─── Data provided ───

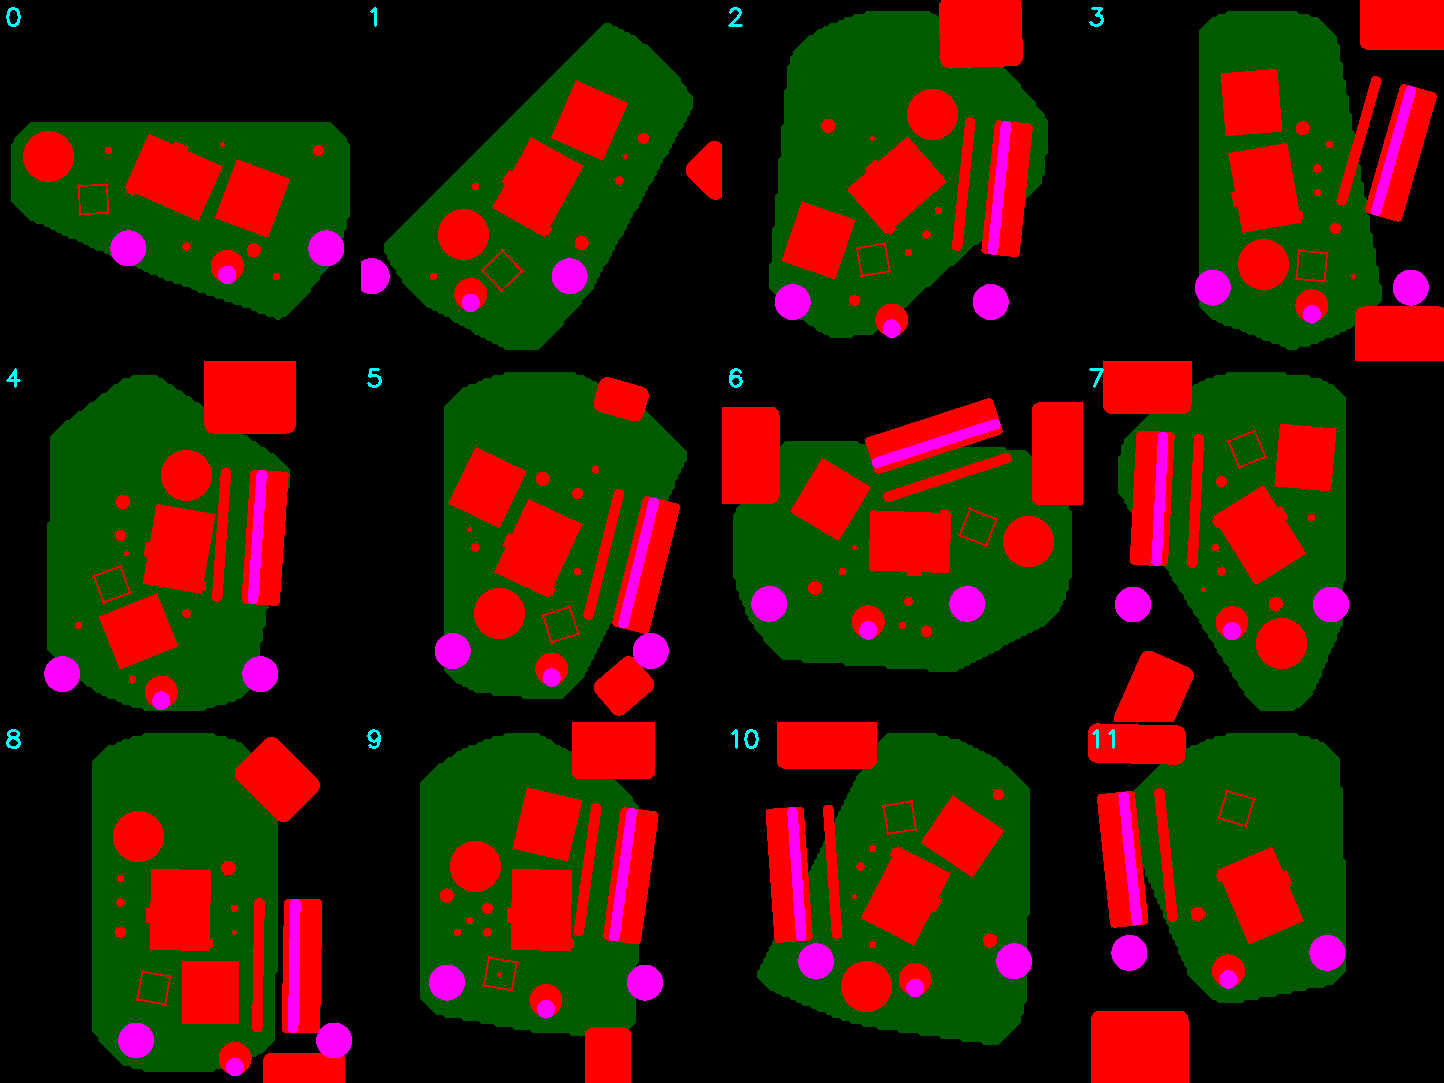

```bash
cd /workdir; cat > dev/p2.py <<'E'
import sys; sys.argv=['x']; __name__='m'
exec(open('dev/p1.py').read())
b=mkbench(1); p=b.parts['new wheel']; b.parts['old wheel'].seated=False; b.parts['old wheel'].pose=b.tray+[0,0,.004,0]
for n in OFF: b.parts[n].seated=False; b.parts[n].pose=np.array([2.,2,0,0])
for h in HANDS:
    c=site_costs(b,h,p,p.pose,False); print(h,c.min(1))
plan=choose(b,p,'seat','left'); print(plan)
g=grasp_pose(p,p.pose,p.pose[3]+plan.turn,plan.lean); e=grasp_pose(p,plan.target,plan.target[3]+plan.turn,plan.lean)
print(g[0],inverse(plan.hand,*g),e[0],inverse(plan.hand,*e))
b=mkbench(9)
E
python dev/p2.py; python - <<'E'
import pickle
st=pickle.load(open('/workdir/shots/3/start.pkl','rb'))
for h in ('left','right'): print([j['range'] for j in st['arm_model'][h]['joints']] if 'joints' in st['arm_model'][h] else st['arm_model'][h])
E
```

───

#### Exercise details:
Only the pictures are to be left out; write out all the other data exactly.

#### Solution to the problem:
```bash
cd /workdir; cat > dev/p2.py <<'E'
import sys; sys.argv=['x']; __name__='m'
exec(open('dev/p1.py').read())
b=mkbench(1); p=b.parts['new wheel']; b.parts['old wheel'].seated=False; b.parts['old wheel'].pose=b.tray+[0,0,.004,0]
for n in OFF: b.parts[n].seated=False; b.parts[n].pose=np.array([2.,2,0,0])
for h in HANDS:
    c=site_costs(b,h,p,p.pose,False); print(h,c.min(1))
plan=choose(b,p,'seat','left'); print(plan)
g=grasp_pose(p,p.pose,p.pose[3]+plan.turn,plan.lean); e=grasp_pose(p,plan.target,plan.target[3]+plan.turn,plan.lean)
print(g[0],inverse(plan.hand,*g),e[0],inverse(plan.hand,*e))
b=mkbench(9)
E
python dev/p2.py; python - <<'E'
import pickle
st=pickle.load(open('/workdir/shots/3/start.pkl','rb'))
for h in ('left','right'): print([j['range'] for j in st['arm_model'][h]['joints']] if 'joints' in st['arm_model'][h] else st['arm_model'][h])
E
```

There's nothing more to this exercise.